Investment: Another word on index funds
Wednesday 23 June 1999
They are not the answer to every investor's prayer, nor are they the most appropriate solution in every market. The more inefficient a market, or market sector, the more scope for achieving outperformance with an actively managed fund (which is one reason why more Japanese and emerging market funds outperform the relevant indices than do UK or US equity funds).
But what is now beyond dispute is that for most people low-cost index funds are the most reliable and cost-effective way of building a core holding of equities in an investment portfolio. It is perfectly legitimate to add an element of actively managed money to add spice to this core holding, but anyone who puts all his faith in active management hoping to achieve sustained above-average performance is paying a high price for a proposition that is the equivalent of backing a rank outsider in the Grand National. In racing, bookies get rich at the expense of those who pursue impossible dreams at high odds: in investment, fund managers and those who sell their funds make money at your expense.
Of course, index funds cannot provide an answer to every issue you face as an investor. They won't address the central issue of how much you should be investing in the stock market in the first place. They are merely tools for delivering an objective that ultimately can be determined only by your own circum- stances and risk preferences. Most actively managed funds by definition do not provide bespoke solutions. They are off-the- peg merchants who should be judged accordingly, on fit, style and cost. To pay an active manager's fee for delivering a performance worse than that of a low-cost indexed alternative is simply throwing money away (just as by the same token anyone who pays a bid/offer spread, or an annual management fee of more than 1 per cent, for an index fund is doing the same).
Yet it is not entirely the case that everything worth saying has now been said on the subject of indexing versus active management. Reading a new book on investment by Dean LeBaron and Romesh Vaitlingem (The Ultimate Investor, Capstone Publishing), I was struck by an interesting comment from Bill Miller, a professional investor in the US. He advocates active management and thinks part of the reason why active managers have such a bad name is that they failed to cope with the intellectual challenge posed by the success of indexing, refusing to learn from the success of the index fund phenomenon.
He points out that investors who buy a mainstream equity index fund are not pursuing as dumb or mindless a strategy as might first appear. Being an American, he uses the example of the S&P 500 index, but the same arguments apply to anyone who buys a Footsie or FTSE All-Share index fund. Mr Miller's says the S&P 500 index is itself an actively managed fund - its constituents constantly changing on the basis of guidelines laid down by the index selection committee.

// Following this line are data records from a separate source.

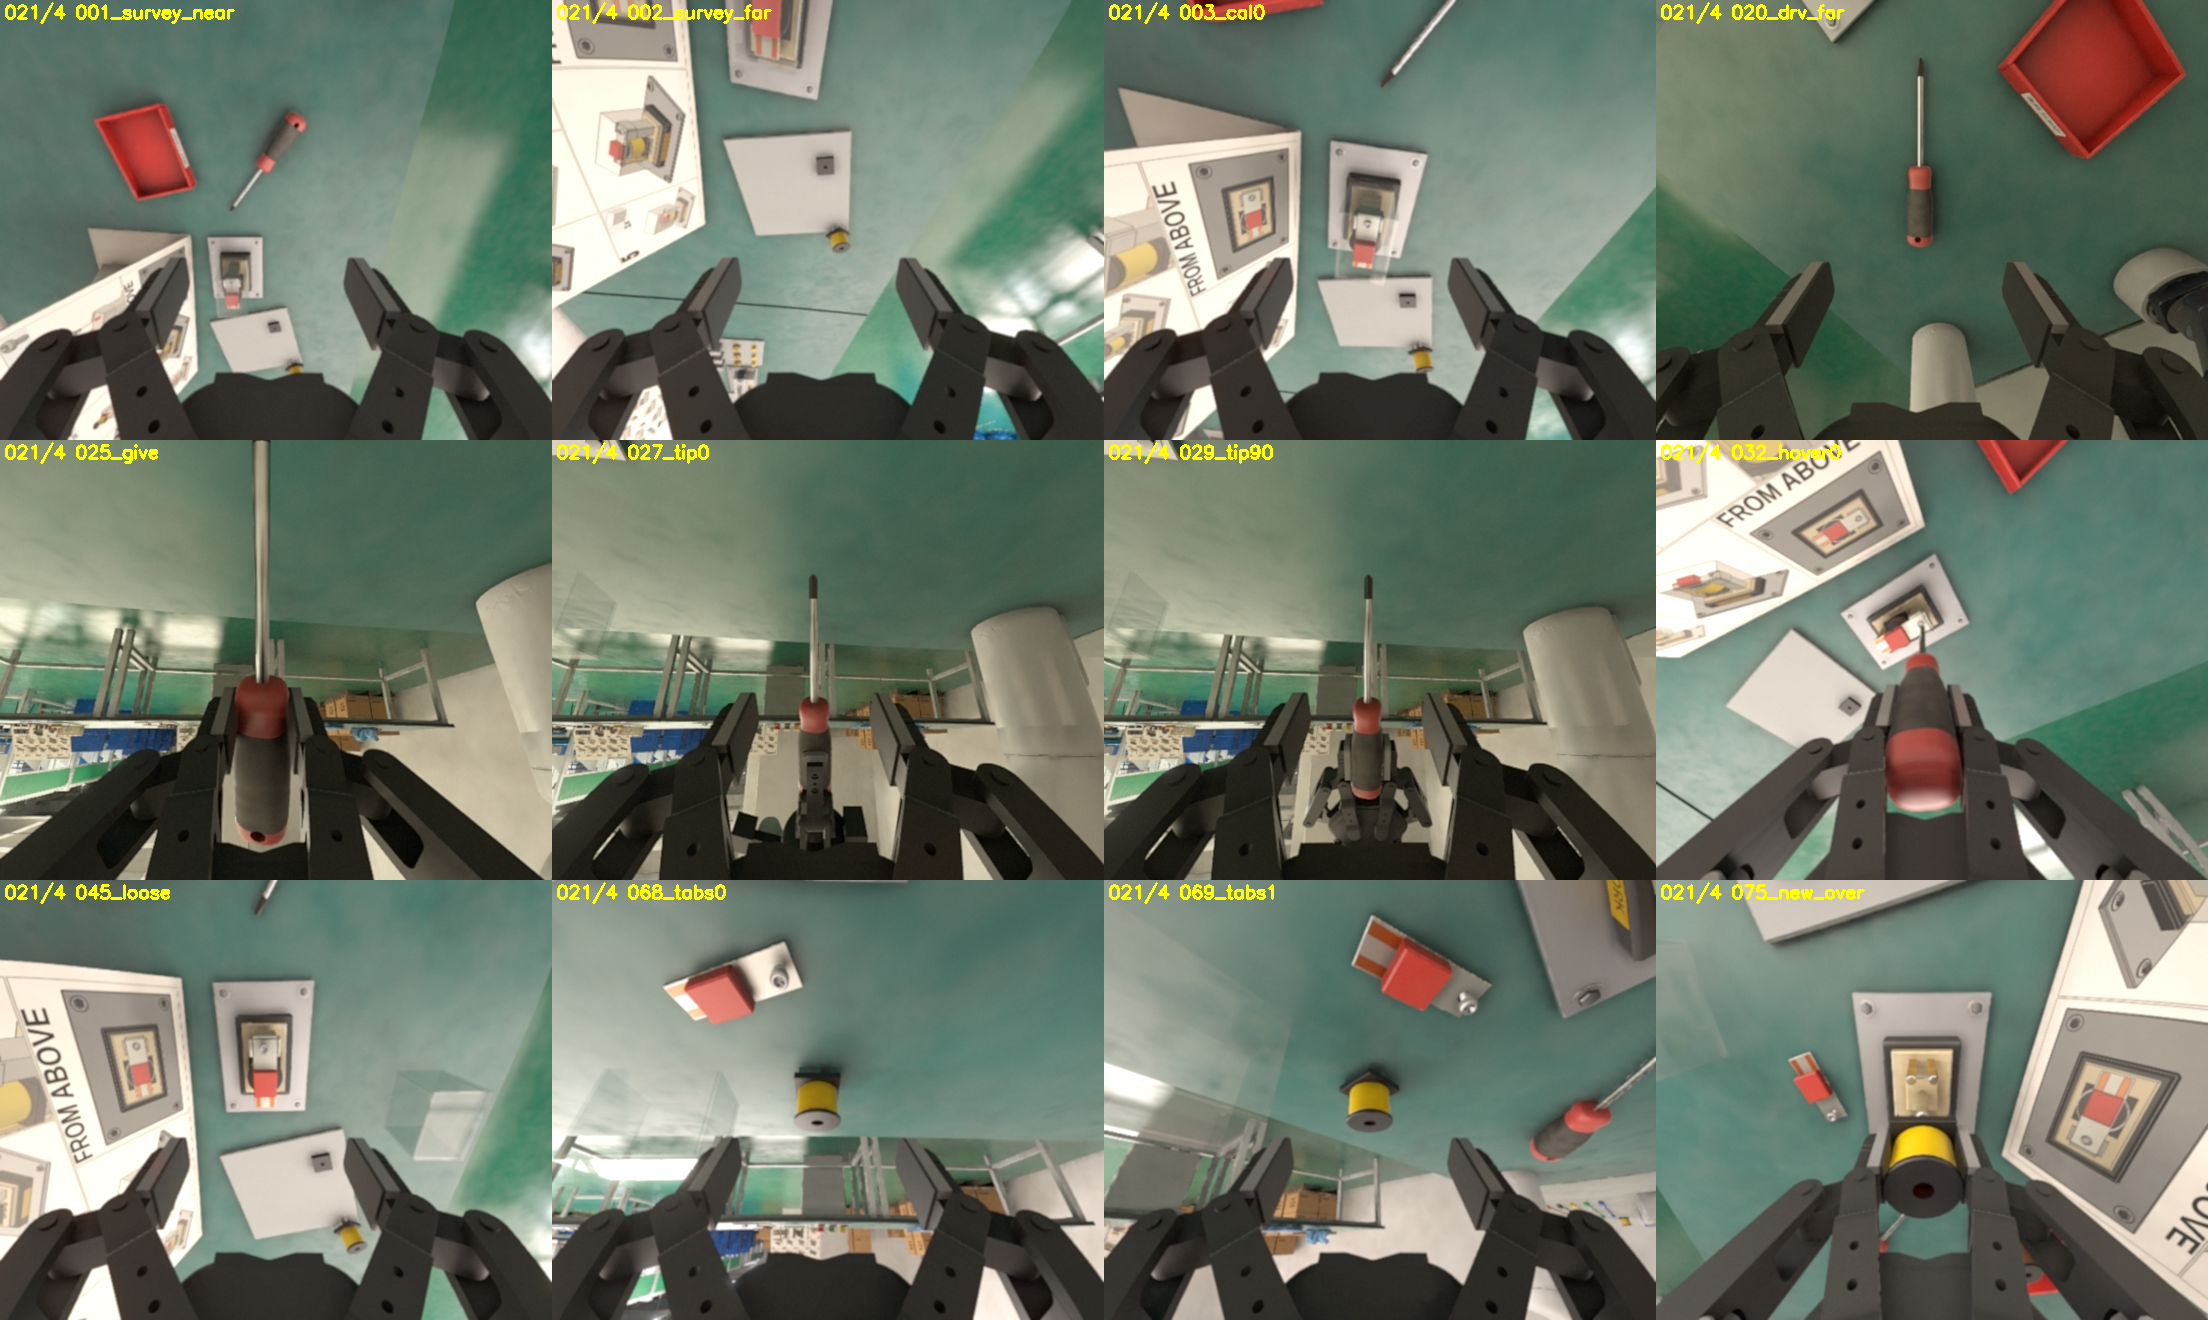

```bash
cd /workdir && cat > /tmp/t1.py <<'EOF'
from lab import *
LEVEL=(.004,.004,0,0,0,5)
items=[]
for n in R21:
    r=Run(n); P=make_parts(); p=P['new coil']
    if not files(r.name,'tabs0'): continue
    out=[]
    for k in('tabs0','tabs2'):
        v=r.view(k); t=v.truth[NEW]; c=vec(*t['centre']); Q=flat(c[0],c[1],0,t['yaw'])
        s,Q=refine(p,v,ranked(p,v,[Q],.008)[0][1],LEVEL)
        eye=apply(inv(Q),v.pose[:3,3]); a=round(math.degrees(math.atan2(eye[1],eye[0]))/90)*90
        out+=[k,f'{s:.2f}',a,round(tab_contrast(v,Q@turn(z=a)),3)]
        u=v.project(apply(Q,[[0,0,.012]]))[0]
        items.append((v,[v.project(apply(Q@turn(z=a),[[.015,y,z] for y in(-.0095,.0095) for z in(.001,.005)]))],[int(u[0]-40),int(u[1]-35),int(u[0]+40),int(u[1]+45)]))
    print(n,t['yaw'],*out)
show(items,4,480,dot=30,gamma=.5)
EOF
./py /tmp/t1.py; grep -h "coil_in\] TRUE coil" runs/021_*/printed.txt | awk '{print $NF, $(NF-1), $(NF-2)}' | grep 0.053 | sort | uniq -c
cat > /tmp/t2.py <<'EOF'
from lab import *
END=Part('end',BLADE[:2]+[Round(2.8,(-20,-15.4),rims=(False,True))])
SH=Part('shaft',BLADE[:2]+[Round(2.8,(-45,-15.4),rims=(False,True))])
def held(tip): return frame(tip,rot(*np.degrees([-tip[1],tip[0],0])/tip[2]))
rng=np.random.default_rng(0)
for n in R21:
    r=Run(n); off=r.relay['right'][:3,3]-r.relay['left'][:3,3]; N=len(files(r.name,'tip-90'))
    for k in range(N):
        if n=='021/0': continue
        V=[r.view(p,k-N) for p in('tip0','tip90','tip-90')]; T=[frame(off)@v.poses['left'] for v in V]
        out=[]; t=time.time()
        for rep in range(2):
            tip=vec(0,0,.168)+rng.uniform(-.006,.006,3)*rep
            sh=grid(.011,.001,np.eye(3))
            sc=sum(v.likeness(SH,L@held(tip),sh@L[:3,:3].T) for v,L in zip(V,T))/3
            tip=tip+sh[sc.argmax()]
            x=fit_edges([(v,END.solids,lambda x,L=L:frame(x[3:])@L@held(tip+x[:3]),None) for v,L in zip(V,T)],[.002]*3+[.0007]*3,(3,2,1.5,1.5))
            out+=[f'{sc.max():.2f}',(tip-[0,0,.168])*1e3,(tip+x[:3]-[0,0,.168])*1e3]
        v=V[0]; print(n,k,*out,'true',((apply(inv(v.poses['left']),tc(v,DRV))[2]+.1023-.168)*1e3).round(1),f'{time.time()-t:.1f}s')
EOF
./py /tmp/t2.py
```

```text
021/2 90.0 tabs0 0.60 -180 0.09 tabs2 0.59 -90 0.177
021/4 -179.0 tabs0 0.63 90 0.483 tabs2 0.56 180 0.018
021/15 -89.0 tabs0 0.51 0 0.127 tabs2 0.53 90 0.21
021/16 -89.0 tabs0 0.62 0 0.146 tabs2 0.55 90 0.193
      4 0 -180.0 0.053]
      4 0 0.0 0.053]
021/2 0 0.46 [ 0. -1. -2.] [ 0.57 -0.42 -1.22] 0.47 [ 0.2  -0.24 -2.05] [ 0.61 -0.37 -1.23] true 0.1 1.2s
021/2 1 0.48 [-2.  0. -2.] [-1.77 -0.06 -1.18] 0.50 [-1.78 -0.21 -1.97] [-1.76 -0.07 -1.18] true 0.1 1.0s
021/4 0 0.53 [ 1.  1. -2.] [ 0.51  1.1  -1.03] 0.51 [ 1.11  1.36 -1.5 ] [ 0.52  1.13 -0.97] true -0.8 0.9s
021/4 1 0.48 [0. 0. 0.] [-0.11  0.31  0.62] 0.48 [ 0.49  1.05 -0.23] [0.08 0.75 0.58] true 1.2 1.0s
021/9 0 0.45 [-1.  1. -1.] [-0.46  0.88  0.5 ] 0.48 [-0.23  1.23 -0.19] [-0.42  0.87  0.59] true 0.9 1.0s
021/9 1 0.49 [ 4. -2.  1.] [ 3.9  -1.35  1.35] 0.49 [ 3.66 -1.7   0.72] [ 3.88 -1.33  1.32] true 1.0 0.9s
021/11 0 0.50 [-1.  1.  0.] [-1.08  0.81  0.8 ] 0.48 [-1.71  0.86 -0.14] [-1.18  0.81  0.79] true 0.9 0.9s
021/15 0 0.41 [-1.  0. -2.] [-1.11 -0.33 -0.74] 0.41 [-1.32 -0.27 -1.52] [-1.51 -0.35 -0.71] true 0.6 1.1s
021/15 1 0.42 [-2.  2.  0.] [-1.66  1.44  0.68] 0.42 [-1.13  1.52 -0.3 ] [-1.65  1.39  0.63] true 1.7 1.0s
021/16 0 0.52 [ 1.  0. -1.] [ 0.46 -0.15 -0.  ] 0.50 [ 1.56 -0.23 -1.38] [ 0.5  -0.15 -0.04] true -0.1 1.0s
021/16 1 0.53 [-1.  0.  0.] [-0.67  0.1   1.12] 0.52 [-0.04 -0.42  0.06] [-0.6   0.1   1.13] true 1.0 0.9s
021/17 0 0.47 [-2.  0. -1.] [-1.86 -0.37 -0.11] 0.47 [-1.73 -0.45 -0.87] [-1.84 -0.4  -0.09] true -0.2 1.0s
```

"The S&P 500 index" says Mr Miller "is a long-term-oriented, low- turnover, tax-efficient portfolio employing a buy-and-hold investment strategy. It lets its winners run and selectively eliminates losers. It never sells a successful investment no matter how far up the stock has run, and does not arbitrarily impose size or position limits on holdings, by company or industry. Size is fixed at 500 names. New names are added and others eliminated, replacing marginal companies with those whose position in the economy or an industry are deemed more important."
The overall portfolio, Mr Miller goes on, is positioned to represent the broad sweep of the US economy. Turnover of stocks in the index has recently risen to around 40 names a year, but this remains less than 10 per cent of the total, in stark contrast to the feverish activity normally associated with actively managed funds - many of them turn over their portfolios once every one to two years.
Mr Miller says: "The average mutual fund is short- term-oriented, has high turnover, is tax-inefficient and employs a trading-oriented investment style. Most funds systematically cut back winners or rotate out of stocks that have done well into those expected to do better. The overall portfolio is constructed in accordance with some style the manager erroneously believes is likely to outperform the long-term low-turnover approach of the S&P 500."
And what are the roots of this failure? Part of the answer, Mr Miller suggests, lies in the much abused academic notion of market efficiency - the idea that share prices accurately reflect the current state of knowledge about a company's current prospects. "Much of the activity that makes active portfolio management active is wasted; it adds no value since it is engendered by the mistaken belief that the manager possesses information the market is unaware of, or that the market has mispriced". Pursuing this belief impose hefty costs, in the shape of dealing costs, market impact costs and taxes. It is ultimately these costs which help to drag down the performance of even the best performing actively managed funds.
Investors who pick an index fund, Mr Miller concludes, are "rationally selecting an active money management style that is sensible, tax efficient, has a long history and works". His argument is that active managers should do more to model their behaviour on that of the index.
There is nothing in these comments, I venture to suggest, that does not apply in equal measure to the UK fund management industry. My feeling has long been that active fund managers could do a lot to make their offerings more attractive, starting with lower costs. But for so long the attitude of the industry has been, "If it ain't broke, don't mend it". The successful arrival of index funds in this country is shaking the active management community out of its complacency. The best companies have nothing to fear from competition - but it is up to investors to make sure the pressure to deliver good value for money is sustained.